Study points to developing world feeling more impact from climate change

However, critics of the Australian research team's efforts say industrialized nations have and will be affected, too.

Rob Griffith/AP/File
In this 2014 file photo, smoke billows out of a chimney stack of steel works factories in Port Kembla, south of Sydney, Australia.

A study released Friday shows that the wealthiest 4 percent of the world’s population is creating 50 percent of the greenhouse gas emissions, but will likely suffer little impact resulting from climate change, such as increased frequency of natural disasters, changing habitats, human health impacts, and industry stress.

The study, generated by the Wildlife Conservation Society, likens greenhouse gas emissions from countries such as the United States and China to “second-hand smoke." The report is not being well received by some climate change experts who agree with the assessment of the inequity of the damage being done, but not with the impact assessments made by the authors.  

Global mismatch between greenhouse gas emissions and the burden of climate change” is authored by professors Glenn Althor, James E. M. Watson, and Richard A. Fuller.

Dr. Watson refers to the highest emitting countries, such as the US, Canada, Australia, China, and much of Western Europe as “smokers," he says in a phone interview from his office at the University of Queensland. Meanwhile, developing nations find themselves in a scenario that “is like a non-smoker getting [diagnosed with] cancer from second-hand smoke, while the heavy smokers continue to puff away.”

“We wanted to prove that the ones causing climate change weren’t feeling the brunt of it,” Watson says. “We used data sets on emissions. Also we used the DARA data set, which goes up to 2030, to show the vulnerability to climate change at a national level. We overlaid those two sets and got something really quite elegant.”

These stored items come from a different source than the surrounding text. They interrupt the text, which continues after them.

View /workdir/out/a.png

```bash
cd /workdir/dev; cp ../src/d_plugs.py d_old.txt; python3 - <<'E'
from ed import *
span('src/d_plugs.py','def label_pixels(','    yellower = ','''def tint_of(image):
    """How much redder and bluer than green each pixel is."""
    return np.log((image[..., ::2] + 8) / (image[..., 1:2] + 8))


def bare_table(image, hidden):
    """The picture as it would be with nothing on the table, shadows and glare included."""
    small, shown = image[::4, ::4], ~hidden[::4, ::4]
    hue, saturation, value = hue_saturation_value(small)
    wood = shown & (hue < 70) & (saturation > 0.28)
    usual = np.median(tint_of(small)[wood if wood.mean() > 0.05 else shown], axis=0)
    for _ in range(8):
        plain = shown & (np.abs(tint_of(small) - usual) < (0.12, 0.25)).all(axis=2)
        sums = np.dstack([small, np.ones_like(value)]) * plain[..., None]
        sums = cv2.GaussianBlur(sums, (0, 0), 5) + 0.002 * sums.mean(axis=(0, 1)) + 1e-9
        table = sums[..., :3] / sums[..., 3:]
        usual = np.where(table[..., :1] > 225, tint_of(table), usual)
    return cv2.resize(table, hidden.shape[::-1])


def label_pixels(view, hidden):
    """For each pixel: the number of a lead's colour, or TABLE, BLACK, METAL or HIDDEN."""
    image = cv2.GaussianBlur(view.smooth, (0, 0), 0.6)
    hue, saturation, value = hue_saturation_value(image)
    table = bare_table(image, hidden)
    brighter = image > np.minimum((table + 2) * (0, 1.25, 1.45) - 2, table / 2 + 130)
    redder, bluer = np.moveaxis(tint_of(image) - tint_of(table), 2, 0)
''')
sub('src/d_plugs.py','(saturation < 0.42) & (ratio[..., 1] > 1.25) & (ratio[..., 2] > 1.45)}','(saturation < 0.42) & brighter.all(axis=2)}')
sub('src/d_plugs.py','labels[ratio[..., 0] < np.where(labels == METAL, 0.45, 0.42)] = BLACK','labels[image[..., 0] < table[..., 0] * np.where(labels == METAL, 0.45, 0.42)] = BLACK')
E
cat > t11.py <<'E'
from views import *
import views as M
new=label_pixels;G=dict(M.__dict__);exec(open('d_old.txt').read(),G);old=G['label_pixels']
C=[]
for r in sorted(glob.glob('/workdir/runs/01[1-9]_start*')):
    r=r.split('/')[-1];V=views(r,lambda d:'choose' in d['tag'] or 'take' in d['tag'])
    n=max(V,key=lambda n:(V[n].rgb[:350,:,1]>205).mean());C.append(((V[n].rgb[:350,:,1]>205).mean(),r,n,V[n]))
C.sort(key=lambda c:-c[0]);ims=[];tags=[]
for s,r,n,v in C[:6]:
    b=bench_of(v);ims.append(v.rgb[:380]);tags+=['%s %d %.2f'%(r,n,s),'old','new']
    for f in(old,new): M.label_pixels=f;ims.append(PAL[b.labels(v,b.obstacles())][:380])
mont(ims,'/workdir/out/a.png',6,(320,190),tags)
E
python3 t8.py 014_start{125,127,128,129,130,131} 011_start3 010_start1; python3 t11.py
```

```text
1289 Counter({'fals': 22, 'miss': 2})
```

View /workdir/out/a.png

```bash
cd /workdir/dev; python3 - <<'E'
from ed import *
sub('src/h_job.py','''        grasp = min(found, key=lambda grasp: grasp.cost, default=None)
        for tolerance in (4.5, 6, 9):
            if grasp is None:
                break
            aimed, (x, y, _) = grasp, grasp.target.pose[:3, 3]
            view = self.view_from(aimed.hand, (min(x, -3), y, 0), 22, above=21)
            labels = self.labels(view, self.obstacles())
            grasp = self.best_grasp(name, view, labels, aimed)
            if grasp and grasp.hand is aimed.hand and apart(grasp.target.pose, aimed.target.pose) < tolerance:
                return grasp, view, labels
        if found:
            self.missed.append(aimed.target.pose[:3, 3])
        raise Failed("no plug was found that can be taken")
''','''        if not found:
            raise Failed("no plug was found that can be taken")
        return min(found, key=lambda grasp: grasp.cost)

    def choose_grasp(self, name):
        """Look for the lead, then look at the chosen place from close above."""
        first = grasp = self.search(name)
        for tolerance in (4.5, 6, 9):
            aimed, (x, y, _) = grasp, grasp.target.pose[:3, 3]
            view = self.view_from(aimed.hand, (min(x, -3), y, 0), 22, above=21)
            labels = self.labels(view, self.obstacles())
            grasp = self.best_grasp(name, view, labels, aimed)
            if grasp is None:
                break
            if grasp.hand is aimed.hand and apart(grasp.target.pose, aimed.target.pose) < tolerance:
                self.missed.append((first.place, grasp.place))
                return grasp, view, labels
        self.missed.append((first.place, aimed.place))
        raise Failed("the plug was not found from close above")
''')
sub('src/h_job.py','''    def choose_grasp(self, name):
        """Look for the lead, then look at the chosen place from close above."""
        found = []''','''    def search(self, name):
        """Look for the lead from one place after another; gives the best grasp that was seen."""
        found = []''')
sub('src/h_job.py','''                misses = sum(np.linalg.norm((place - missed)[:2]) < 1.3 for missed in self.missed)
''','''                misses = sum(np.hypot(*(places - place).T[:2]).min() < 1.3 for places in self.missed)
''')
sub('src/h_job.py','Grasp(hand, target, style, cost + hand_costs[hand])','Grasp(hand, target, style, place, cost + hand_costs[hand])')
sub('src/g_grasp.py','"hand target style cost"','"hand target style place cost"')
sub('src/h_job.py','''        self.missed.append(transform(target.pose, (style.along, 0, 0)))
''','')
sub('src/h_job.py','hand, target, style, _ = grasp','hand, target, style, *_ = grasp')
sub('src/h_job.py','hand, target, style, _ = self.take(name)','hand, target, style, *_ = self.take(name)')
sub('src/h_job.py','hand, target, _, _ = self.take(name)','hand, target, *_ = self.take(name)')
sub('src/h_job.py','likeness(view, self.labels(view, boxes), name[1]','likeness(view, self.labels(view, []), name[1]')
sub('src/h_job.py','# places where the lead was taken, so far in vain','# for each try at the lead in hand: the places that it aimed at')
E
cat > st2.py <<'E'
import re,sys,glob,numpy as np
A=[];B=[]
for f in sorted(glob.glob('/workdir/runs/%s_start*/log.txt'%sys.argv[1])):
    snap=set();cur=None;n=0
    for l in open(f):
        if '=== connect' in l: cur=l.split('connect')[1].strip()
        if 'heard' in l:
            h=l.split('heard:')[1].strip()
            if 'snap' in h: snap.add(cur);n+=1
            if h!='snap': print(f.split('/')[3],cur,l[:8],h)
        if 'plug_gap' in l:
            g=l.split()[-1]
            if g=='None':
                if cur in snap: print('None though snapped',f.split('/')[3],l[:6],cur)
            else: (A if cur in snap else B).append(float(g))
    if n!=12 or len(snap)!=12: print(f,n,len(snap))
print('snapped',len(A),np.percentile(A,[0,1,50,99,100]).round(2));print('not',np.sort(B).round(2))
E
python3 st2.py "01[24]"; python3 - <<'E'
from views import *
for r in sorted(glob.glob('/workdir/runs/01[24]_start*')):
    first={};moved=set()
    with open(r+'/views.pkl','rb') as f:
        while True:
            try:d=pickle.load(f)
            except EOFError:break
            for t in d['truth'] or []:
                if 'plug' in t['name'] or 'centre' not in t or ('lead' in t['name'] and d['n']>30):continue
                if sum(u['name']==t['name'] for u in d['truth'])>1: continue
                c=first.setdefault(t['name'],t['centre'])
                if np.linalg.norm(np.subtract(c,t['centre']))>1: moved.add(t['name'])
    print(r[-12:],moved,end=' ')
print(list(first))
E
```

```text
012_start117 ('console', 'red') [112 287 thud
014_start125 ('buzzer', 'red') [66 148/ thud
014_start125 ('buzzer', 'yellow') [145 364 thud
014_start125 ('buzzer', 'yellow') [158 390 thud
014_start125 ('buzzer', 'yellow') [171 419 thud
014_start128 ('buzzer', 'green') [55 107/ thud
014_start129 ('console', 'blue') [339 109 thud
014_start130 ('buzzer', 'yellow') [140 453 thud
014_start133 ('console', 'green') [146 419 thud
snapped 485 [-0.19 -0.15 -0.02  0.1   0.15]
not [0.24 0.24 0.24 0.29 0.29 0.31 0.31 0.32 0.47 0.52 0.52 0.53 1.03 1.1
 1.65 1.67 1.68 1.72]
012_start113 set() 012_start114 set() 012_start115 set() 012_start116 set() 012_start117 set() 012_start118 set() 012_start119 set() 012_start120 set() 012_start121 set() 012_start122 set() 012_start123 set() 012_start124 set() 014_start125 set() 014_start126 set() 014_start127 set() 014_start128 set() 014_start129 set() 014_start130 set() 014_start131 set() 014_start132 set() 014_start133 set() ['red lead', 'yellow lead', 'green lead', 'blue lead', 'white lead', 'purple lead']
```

DARA is an independent non-profit organization concerned with the quality and effectiveness of humanitarian action for vulnerable populations affected by armed conflict and natural disasters.

“In line with the results of other studies, we find an enormous global inequality where 20 of the 36 highest emitting countries are among the least vulnerable to negative impacts of future climate change," writes Watson and his co-authors in their study, which was published in the journal Nature. "Conversely, 11 of the 17 countries with low or moderate GHG emissions, are acutely vulnerable to negative impacts of climate change. In 2010, only 28 countries (16 percent) had an equitable balance between emissions and vulnerability. Moreover, future emissions scenarios show that this inequality will significantly worsen by 2030.”

The study refers to nations causing the bulk of the issue as “free riders” and says that the lack of repercussions from their actions “acts as a disincentive for them to mitigate their emissions.”

“Generally, if you’re a nation who is vulnerable to climate change, you’re very likely to not be causing the problem,” Watson says. “Conversely, if you’re a nation causing climate change, you’re likely not to be vulnerable so there’s [a] mismatch between those causing the problem and those who are actually suffering from the problem, which is a very concerning mismatch around this equity issue.”

This is where others investigating climate change such as Joseph Romm, author of “Climate Change: What everyone needs to know,” beg to differ.

“I’m not that thrilled with this particular study,” says Mr. Romm in a phone interview. " 'Second-hand smoke’ is a good analogy but remember that first-hand smoke has plenty of problems too... It is certainly clear that the rich nations have gotten rich on fossil fuels and that many of the world’s poorest countries are going to suffer a great deal and they didn’t contribute at all. It’s also clear that the US isn’t doing its fair share. Those points are sort of indisputable.”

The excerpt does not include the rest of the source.